Restival: Try these recovery tips after you've gone all out at a festival
Nine cans of varying booze sank, 25,000 steps a day charging from tent to stage, a diet of pizza and nuggets, and lots of throwing yourself about to music.
Standing on your feet for days on end with only a broken camping chair to periodically fall back on, it’s no wonder festivals physically take it out of people – and why recovery afterwards is so important.
With festival season getting well underway – and Glastonbury just around the corner – we asked experts how to bounce back quickly.
Antioxidants
Kate Booker, nutritionist at Nutrition Geeks, says to eat colourful fruit and vegetables that are rich with antioxidants.
‘These support the liver and the immune system. You could blend a smoothie with antioxidant rich berries and collagen for muscle repair,’ she says.
‘Include lots of colourful vegetables that can be beneficial for liver health, like asparagus, aubergine, avocado, beetroot, butternut squash, carrots, celery, courgettes, fennel, olives, red cabbage, peas, red pepper, rhubarb sweet potatoes and tomatoes.’
Glutathione is your body’s natural antioxidant, and Kate says you can also include glutathione rich, or glutathione increasing foods, such as avocado, asparagus, walnuts, milk thistle, cumin and turmeric too.
‘Our livers work hard detoxing so it can be helpful to give it some extra support from time to time,’ she adds.
‘Another key elements is turmeric which reduces inflammation – it’s an antioxidant and may help to protect us from fighting off an infection.
‘You could cook a curry or take turmeric as a supplement for this, and add black pepper which helps your body absorb the beneficial compounds in the turmeric.’
Fruit and veg
Shona Wilkinson, lead nutritionist at DR.VEGAN, says kiwis are the way to go.
She says: ‘They contain a type of fibre which is completely unique to them, which provides a food source for the probiotics within your gut and encourages the production of short-chain fatty acids.
‘These nourish the gut and control inflammation levels throughout the entire body, particularly on your skin.
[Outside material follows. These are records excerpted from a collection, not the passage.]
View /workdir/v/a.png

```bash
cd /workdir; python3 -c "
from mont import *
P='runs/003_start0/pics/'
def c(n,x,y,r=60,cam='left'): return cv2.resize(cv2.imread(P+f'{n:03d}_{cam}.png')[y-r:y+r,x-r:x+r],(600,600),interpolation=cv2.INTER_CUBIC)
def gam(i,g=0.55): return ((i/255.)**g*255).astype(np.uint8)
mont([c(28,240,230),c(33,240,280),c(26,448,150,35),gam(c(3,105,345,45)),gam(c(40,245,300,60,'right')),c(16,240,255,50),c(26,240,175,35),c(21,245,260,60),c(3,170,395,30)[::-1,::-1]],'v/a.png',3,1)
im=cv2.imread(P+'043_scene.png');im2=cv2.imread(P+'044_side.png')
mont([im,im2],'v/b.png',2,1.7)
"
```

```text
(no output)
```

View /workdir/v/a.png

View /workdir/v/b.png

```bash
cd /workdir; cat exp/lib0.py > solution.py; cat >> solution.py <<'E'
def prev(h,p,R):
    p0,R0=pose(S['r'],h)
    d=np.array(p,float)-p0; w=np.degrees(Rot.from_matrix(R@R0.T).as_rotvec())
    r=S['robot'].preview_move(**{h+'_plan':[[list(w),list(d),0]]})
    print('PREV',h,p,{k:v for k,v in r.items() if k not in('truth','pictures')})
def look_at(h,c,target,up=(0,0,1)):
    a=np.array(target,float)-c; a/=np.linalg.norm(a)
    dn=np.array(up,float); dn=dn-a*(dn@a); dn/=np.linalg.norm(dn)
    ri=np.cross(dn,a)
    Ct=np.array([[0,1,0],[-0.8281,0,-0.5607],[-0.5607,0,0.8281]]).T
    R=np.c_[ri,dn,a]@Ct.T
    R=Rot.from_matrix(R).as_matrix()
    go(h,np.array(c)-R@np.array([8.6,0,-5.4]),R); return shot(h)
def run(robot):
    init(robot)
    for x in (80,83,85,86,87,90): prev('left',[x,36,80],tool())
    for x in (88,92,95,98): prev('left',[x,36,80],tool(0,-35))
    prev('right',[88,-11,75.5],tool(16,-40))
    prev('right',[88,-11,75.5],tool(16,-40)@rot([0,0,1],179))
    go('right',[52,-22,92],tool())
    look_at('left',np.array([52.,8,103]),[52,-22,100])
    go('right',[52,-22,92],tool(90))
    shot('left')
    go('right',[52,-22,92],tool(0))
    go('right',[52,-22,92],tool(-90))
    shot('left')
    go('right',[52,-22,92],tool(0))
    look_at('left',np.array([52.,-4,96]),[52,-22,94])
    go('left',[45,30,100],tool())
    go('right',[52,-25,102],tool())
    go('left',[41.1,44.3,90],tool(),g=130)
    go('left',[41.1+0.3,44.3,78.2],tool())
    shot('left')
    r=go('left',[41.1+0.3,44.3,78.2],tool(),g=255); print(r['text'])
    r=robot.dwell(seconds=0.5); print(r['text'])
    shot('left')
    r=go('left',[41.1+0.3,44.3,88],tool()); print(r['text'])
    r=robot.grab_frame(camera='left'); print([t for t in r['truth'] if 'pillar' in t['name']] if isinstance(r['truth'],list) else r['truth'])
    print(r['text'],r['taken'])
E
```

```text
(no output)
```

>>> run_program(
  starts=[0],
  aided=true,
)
‘Kiwis encourage proper bowel function, which is important for removing toxins from your body.’
She also recommends onions and garlic, eaten raw, which contain sulphur, helping with liver detoxification.
‘You might feel slightly more bloated than usual,’ Shona says.
‘To calm this down, try saying no to your usual morning coffee for a little while.
‘Caffeine stimulates the secretion of gastric acid, leaving you feeling a little uncomfortable. Instead, starting your day with a fruit smoothie or herbal tea will give you the best chance of reducing that bloat and getting back on track.’
Fitness
Zach Kingsbury, PT and assistant gym manager at PureGym Cambridge says really focusing on recovering is important – this won’t be your usual week at the gym.
He says: ‘Many of the fluids taken during a festival aren’t pure water, whether it’s alcohol or sugary drinks – your liver won’t be too thankful!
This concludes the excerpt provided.